Guest speakers included actor Mimi Kennedy, co-star, Mom (CBS); Sarah Thompson, writer, How to Get Away With Murder (ABC); Mike Royce, creator/writer, One Day at a Time (Netflix); and Brent Miller, executive producer, One Day at a Time.
A 2017 collaborative study done by Humana Inc. and the Media, Diversity & Social Change Initiative at the USC Annenberg School for Communication and Journalism found that older characters represented less than 10% of all speaking characters across two samples of popular TV shows that aired from June 1, 2016 to May 31, 2017.
Lately, though, there’s been more than just a touch of gray.
Leading the way has been Rita Moreno, 87, who played Lydia Alvarez, the matriarch of a Cuban-American family, for three seasons in the Netflix streaming remake of Norman Lear’s One Day at a Time. After Netflix announced the show’s cancellation in March 2018, viewers faced the loss of their favorite TV abuela, but a widespread fan-based campaign on social media to save the show paid off—the series was rescued by the Pop TV cable channel for a fourth season.

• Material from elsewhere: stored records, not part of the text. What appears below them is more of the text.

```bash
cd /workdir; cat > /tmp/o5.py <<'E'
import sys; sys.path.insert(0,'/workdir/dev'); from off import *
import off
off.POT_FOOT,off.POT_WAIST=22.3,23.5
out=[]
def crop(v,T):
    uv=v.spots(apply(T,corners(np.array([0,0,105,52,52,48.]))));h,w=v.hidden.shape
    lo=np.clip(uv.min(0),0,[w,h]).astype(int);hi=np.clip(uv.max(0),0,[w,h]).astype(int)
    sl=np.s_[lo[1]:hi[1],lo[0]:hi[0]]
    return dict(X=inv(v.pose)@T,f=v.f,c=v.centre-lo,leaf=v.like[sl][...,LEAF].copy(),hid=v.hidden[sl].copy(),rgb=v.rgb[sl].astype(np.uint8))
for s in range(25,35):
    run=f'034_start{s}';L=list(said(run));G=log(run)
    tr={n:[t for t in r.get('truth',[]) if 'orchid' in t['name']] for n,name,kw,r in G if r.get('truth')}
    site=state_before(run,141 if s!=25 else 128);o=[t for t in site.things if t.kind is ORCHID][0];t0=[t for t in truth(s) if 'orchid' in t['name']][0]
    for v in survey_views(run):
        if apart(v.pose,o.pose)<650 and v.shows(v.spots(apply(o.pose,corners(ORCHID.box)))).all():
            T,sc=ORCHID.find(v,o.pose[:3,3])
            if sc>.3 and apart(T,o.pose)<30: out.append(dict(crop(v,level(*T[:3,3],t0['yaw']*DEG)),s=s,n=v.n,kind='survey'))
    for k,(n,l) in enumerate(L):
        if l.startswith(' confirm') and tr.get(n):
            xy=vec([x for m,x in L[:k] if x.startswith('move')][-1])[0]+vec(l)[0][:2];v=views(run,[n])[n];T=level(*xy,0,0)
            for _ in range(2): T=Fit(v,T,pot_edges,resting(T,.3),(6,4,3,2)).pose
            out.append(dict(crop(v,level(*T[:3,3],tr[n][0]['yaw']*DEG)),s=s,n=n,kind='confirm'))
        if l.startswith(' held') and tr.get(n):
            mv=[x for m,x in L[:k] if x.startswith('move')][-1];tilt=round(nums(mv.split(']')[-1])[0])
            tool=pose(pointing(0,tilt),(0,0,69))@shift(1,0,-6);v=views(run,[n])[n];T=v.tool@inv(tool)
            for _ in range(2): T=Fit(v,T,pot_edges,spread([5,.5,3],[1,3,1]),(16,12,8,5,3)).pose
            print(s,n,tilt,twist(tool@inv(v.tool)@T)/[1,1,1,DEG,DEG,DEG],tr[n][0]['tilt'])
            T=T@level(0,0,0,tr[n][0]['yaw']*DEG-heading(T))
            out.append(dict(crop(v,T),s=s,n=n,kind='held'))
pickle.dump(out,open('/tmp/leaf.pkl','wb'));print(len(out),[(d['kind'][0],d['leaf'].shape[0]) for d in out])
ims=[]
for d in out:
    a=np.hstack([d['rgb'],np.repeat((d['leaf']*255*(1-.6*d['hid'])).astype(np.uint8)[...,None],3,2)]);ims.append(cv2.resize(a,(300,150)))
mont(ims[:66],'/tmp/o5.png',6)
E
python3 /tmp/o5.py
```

Elsewhere, in shows like Netflix’s The Kominsky Method and Grace and Frankie, and FOX’s The Cool Kids and the reboot of Murphy Brown on CBS (both now cancelled), older actors get to inhabit full characters in lead roles instead of being pushed to the side as some shuffling minor players. Last year, Henry Winkler, 73, won his first Emmy for outstanding supporting actor in the HBO comedy series Barry. And Kennedy, 70, has been a series regular on Mom the past six seasons, playing Marjorie Armstrong, a member of the AA recovery group.
In an episode from season 5 titled “Spaghetti Sauce and a Dumpster Fire,” Kennedy’s character—usually the solid rock as an AA sponsor to others on the show—struggles with being an older woman in a youth-obsessed culture.
“Getting older sucks,” Kennedy’s Marjorie tells the group when it comes time for her to share. “People treat me differently, they don’t engage me in conversation … they assume there’s nothing interesting about me.”
During the discussion, Royce remarked that on TV, audiences are allowed to see a million versions of young people, but depictions of older people have traditionally been relegated to stereotypes.
“The most interesting things [in television] can come from anyone, and it’s sort of ridiculous that it gets cut off at a certain age,” he said.
He added that Moreno carries a large part of the One Day at a Time workload on her shoulders, and “she shines in that role.”
Summing up, he said: “Age really makes no difference. An actor is an actor is an actor.”